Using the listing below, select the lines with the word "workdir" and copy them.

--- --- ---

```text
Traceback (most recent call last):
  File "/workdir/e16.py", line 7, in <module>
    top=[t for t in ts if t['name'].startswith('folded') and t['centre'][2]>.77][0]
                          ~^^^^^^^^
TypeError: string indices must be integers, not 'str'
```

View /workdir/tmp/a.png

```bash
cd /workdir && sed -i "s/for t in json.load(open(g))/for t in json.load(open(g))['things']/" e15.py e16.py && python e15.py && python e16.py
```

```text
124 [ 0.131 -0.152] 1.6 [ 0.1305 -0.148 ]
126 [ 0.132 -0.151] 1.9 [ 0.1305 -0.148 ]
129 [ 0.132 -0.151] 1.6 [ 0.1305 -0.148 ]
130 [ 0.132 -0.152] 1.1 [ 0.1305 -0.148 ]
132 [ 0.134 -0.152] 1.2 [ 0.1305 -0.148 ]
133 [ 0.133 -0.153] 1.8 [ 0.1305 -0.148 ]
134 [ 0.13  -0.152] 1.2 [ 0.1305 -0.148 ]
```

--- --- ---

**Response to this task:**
  File "/workdir/e16.py", line 7, in <module>
View /workdir/tmp/a.png
cd /workdir && sed -i "s/for t in json.load(open(g))/for t in json.load(open(g))['things']/" e15.py e16.py && python e15.py && python e16.py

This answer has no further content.